In conclusion, twenty neo-clerodane isloates were isolated from T. quadrifarium, including four new (1–4) and sixteen known ones (5–20). Among them, fifteen compounds were isolated from this plant for the first time, and the results enriches the chemical components of this plant. Additionally, new compound 1 exhibited a significant ferroptosis inhibitory effect against RSL3-induced HT22 cells.

4 Experimental section

4.1 General experimental procedures

XtaLAB Pro diffractometer was used to determine X-ray crystallography. HR-ESI–MS, IR, UV, NMR spectra were determined as described previously [30].

4.2 Plant material

The whole plants of T. quadrifarium were collected in Pingtang County, Guizhou Province, China, in August, 2021, and identified by Prof. Ni Zhang. A specimen voucher (No. TZC20210806) is stored in the Natural Products Research Center of Guizhou Province.

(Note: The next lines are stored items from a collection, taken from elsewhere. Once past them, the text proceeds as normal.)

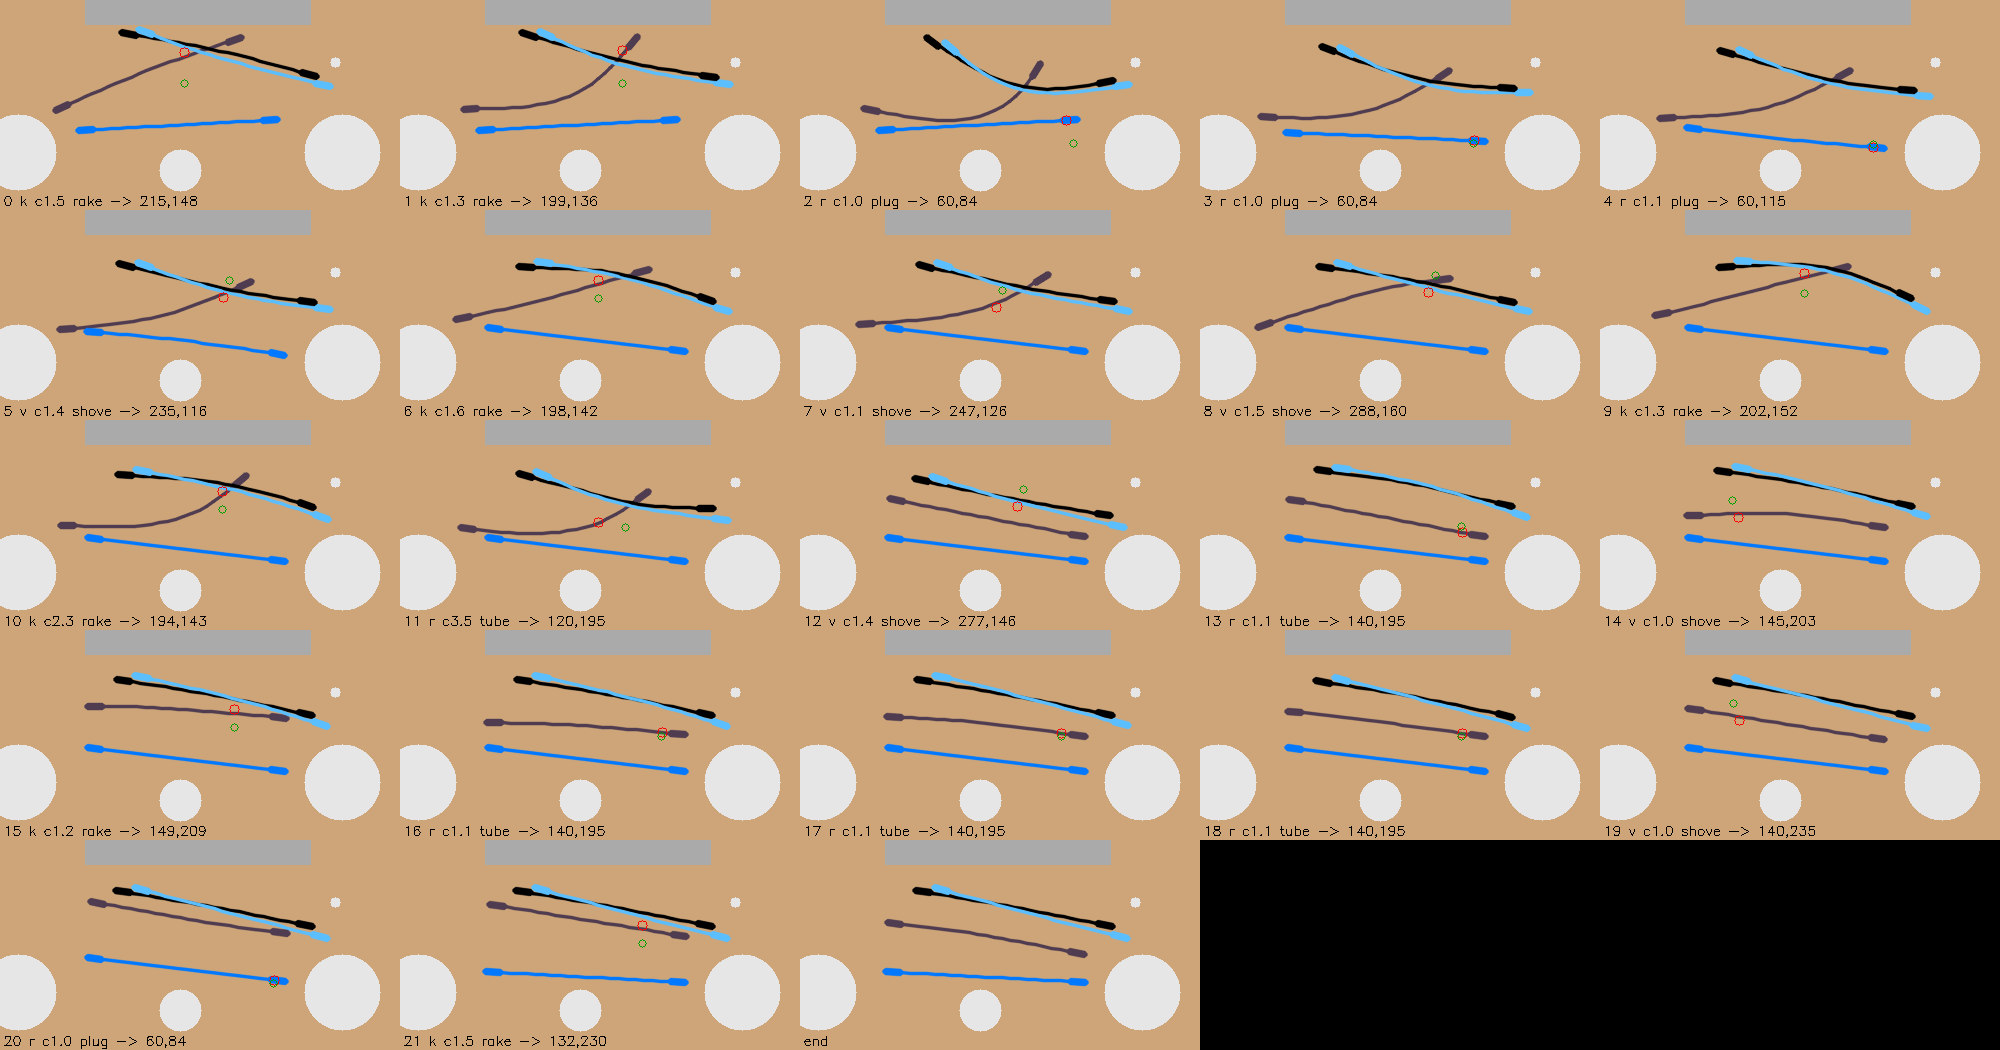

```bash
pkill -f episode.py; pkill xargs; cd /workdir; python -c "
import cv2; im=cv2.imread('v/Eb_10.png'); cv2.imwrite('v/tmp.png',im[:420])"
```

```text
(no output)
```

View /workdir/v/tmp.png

4.3 Extraction and isolation

The air-dried material (20.0 kg) was smashed and extracted with 95% aqueous EtOH (3 × 70 L, each 2 h) under reflux. The crude EtOH extract was obtained by evaporation under vacuum conditions. The crude samples were suspended in H₂O and then leached with petroleum ether (PE), and ethyl acetate (EA), respectively. The PE part (1047.4 g) and EA part (819.9 g) were evaporated to dryness. The PE layer was purified with silica gel chromatography, employing stepwise gradient elution with PE/EA mixture ranging from.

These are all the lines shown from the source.